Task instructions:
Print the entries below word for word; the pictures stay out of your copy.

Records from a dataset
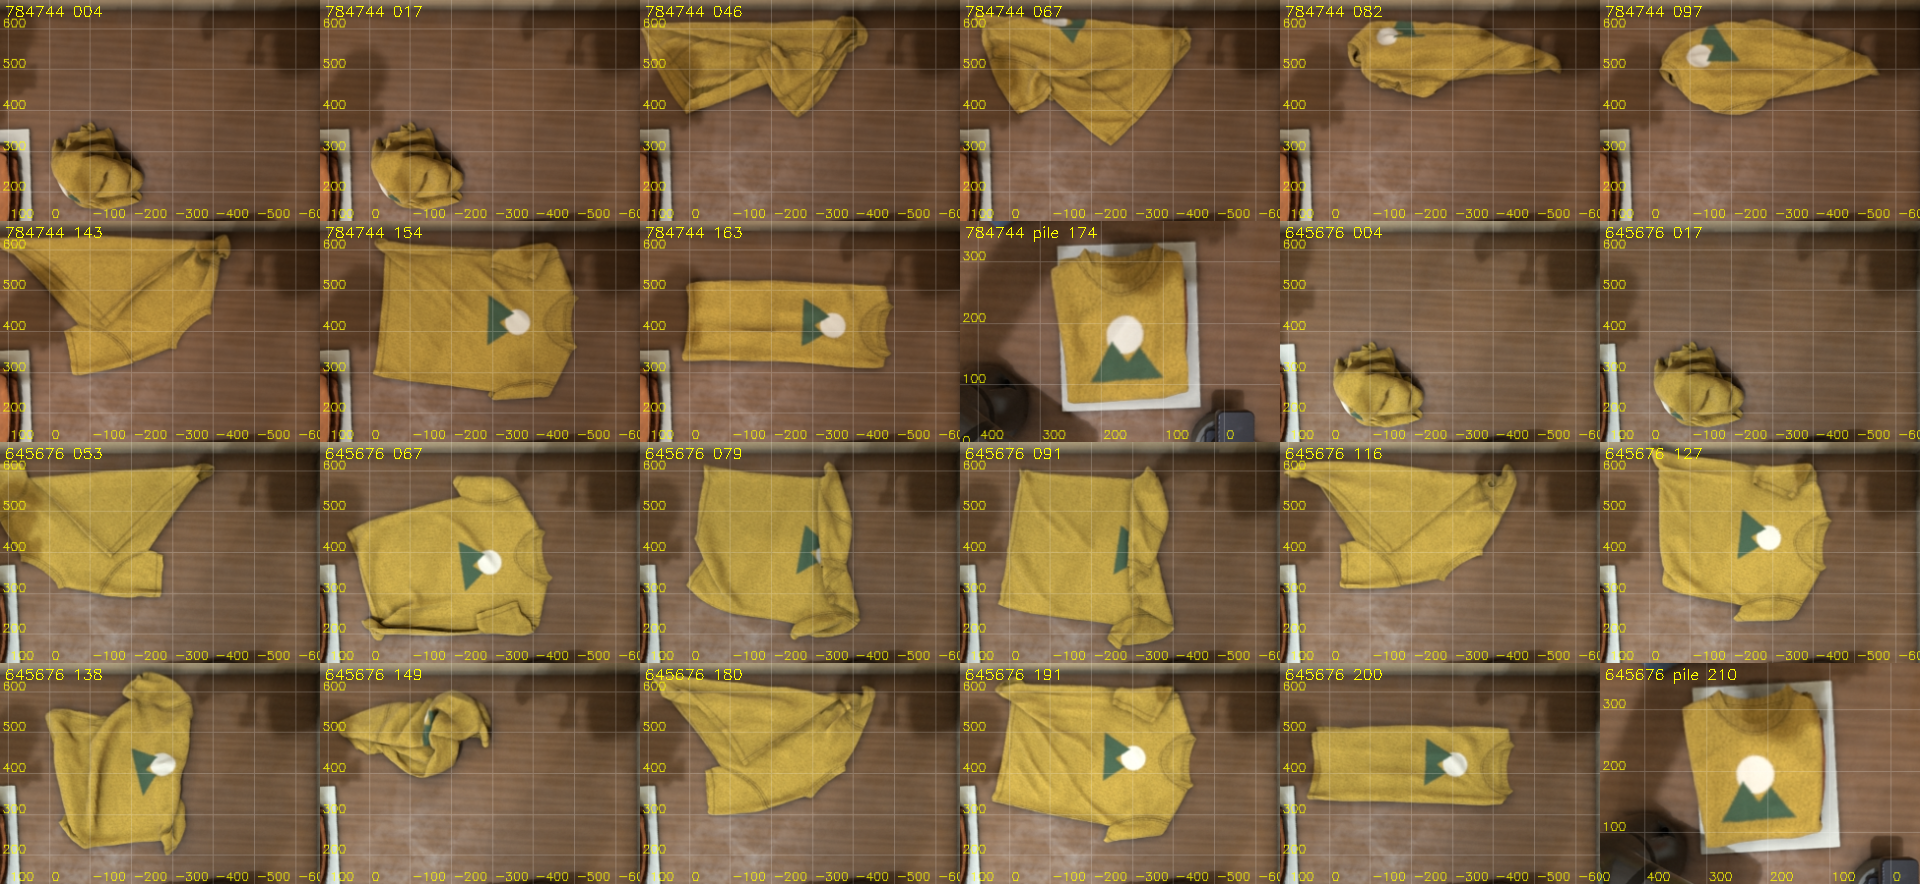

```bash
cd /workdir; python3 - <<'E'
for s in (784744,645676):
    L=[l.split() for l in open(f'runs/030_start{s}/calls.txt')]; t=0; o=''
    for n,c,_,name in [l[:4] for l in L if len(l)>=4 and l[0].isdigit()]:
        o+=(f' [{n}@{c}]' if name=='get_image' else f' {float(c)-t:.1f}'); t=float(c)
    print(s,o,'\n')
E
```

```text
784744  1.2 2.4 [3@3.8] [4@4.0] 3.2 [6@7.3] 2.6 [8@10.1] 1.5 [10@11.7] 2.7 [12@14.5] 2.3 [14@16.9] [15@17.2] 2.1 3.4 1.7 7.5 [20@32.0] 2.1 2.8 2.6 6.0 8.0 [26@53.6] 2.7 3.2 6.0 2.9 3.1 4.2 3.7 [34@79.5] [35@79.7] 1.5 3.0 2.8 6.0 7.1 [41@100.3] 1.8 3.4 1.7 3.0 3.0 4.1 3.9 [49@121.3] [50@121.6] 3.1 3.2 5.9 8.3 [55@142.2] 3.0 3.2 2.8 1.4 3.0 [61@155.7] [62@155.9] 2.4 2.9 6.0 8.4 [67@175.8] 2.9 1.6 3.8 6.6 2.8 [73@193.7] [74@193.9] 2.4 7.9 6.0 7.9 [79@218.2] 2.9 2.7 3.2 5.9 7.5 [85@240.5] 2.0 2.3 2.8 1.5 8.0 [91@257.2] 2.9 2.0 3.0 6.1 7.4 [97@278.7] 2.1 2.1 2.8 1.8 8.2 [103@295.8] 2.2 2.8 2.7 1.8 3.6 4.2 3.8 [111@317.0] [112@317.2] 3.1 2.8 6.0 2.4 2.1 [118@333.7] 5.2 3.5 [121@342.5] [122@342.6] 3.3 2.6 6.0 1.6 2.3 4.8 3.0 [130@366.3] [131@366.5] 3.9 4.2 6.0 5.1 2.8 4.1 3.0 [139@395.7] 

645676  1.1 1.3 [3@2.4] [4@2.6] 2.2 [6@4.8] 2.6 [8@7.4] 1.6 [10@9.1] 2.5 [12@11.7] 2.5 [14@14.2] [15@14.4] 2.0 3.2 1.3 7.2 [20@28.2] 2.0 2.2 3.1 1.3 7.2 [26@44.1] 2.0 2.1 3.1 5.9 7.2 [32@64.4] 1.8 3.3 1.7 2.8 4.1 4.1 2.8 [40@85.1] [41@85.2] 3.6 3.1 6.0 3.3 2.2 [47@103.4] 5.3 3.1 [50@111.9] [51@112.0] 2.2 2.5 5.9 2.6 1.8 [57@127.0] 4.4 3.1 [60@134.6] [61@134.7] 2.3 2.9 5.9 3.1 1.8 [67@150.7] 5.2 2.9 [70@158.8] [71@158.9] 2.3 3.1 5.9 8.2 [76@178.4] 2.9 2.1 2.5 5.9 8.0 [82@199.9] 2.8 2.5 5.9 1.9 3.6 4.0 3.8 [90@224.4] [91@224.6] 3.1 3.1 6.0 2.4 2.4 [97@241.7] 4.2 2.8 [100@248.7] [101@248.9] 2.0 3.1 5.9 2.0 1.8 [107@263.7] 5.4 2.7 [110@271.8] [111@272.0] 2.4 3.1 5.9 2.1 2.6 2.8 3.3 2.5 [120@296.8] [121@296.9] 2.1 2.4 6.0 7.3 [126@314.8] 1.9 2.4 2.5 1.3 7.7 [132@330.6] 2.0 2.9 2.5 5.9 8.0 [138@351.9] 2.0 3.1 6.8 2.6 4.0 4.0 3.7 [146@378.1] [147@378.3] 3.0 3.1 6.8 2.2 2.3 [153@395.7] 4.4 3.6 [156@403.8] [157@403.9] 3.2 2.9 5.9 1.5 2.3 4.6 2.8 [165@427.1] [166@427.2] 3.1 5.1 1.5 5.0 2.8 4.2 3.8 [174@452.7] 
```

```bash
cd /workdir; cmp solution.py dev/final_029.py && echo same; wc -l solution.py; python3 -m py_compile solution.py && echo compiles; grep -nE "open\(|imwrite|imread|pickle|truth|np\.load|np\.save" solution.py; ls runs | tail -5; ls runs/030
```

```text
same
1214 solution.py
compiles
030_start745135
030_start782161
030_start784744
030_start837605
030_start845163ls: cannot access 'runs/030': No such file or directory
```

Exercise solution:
```bash
cd /workdir; python3 - <<'E'
for s in (784744,645676):
    L=[l.split() for l in open(f'runs/030_start{s}/calls.txt')]; t=0; o=''
    for n,c,_,name in [l[:4] for l in L if len(l)>=4 and l[0].isdigit()]:
        o+=(f' [{n}@{c}]' if name=='get_image' else f' {float(c)-t:.1f}'); t=float(c)
    print(s,o,'\n')
E
```

```text
784744  1.2 2.4 [3@3.8] [4@4.0] 3.2 [6@7.3] 2.6 [8@10.1] 1.5 [10@11.7] 2.7 [12@14.5] 2.3 [14@16.9] [15@17.2] 2.1 3.4 1.7 7.5 [20@32.0] 2.1 2.8 2.6 6.0 8.0 [26@53.6] 2.7 3.2 6.0 2.9 3.1 4.2 3.7 [34@79.5] [35@79.7] 1.5 3.0 2.8 6.0 7.1 [41@100.3] 1.8 3.4 1.7 3.0 3.0 4.1 3.9 [49@121.3] [50@121.6] 3.1 3.2 5.9 8.3 [55@142.2] 3.0 3.2 2.8 1.4 3.0 [61@155.7] [62@155.9] 2.4 2.9 6.0 8.4 [67@175.8] 2.9 1.6 3.8 6.6 2.8 [73@193.7] [74@193.9] 2.4 7.9 6.0 7.9 [79@218.2] 2.9 2.7 3.2 5.9 7.5 [85@240.5] 2.0 2.3 2.8 1.5 8.0 [91@257.2] 2.9 2.0 3.0 6.1 7.4 [97@278.7] 2.1 2.1 2.8 1.8 8.2 [103@295.8] 2.2 2.8 2.7 1.8 3.6 4.2 3.8 [111@317.0] [112@317.2] 3.1 2.8 6.0 2.4 2.1 [118@333.7] 5.2 3.5 [121@342.5] [122@342.6] 3.3 2.6 6.0 1.6 2.3 4.8 3.0 [130@366.3] [131@366.5] 3.9 4.2 6.0 5.1 2.8 4.1 3.0 [139@395.7] 

645676  1.1 1.3 [3@2.4] [4@2.6] 2.2 [6@4.8] 2.6 [8@7.4] 1.6 [10@9.1] 2.5 [12@11.7] 2.5 [14@14.2] [15@14.4] 2.0 3.2 1.3 7.2 [20@28.2] 2.0 2.2 3.1 1.3 7.2 [26@44.1] 2.0 2.1 3.1 5.9 7.2 [32@64.4] 1.8 3.3 1.7 2.8 4.1 4.1 2.8 [40@85.1] [41@85.2] 3.6 3.1 6.0 3.3 2.2 [47@103.4] 5.3 3.1 [50@111.9] [51@112.0] 2.2 2.5 5.9 2.6 1.8 [57@127.0] 4.4 3.1 [60@134.6] [61@134.7] 2.3 2.9 5.9 3.1 1.8 [67@150.7] 5.2 2.9 [70@158.8] [71@158.9] 2.3 3.1 5.9 8.2 [76@178.4] 2.9 2.1 2.5 5.9 8.0 [82@199.9] 2.8 2.5 5.9 1.9 3.6 4.0 3.8 [90@224.4] [91@224.6] 3.1 3.1 6.0 2.4 2.4 [97@241.7] 4.2 2.8 [100@248.7] [101@248.9] 2.0 3.1 5.9 2.0 1.8 [107@263.7] 5.4 2.7 [110@271.8] [111@272.0] 2.4 3.1 5.9 2.1 2.6 2.8 3.3 2.5 [120@296.8] [121@296.9] 2.1 2.4 6.0 7.3 [126@314.8] 1.9 2.4 2.5 1.3 7.7 [132@330.6] 2.0 2.9 2.5 5.9 8.0 [138@351.9] 2.0 3.1 6.8 2.6 4.0 4.0 3.7 [146@378.1] [147@378.3] 3.0 3.1 6.8 2.2 2.3 [153@395.7] 4.4 3.6 [156@403.8] [157@403.9] 3.2 2.9 5.9 1.5 2.3 4.6 2.8 [165@427.1] [166@427.2] 3.1 5.1 1.5 5.0 2.8 4.2 3.8 [174@452.7] 
```

```bash
cd /workdir; cmp solution.py dev/final_029.py && echo same; wc -l solution.py; python3 -m py_compile solution.py && echo compiles; grep -nE "open\(|imwrite|imread|pickle|truth|np\.load|np\.save" solution.py; ls runs | tail -5; ls runs/030
```

```text
same
1214 solution.py
compiles
030_start745135
030_start782161
030_start784744
030_start837605
030_start845163ls: cannot access 'runs/030': No such file or directory
```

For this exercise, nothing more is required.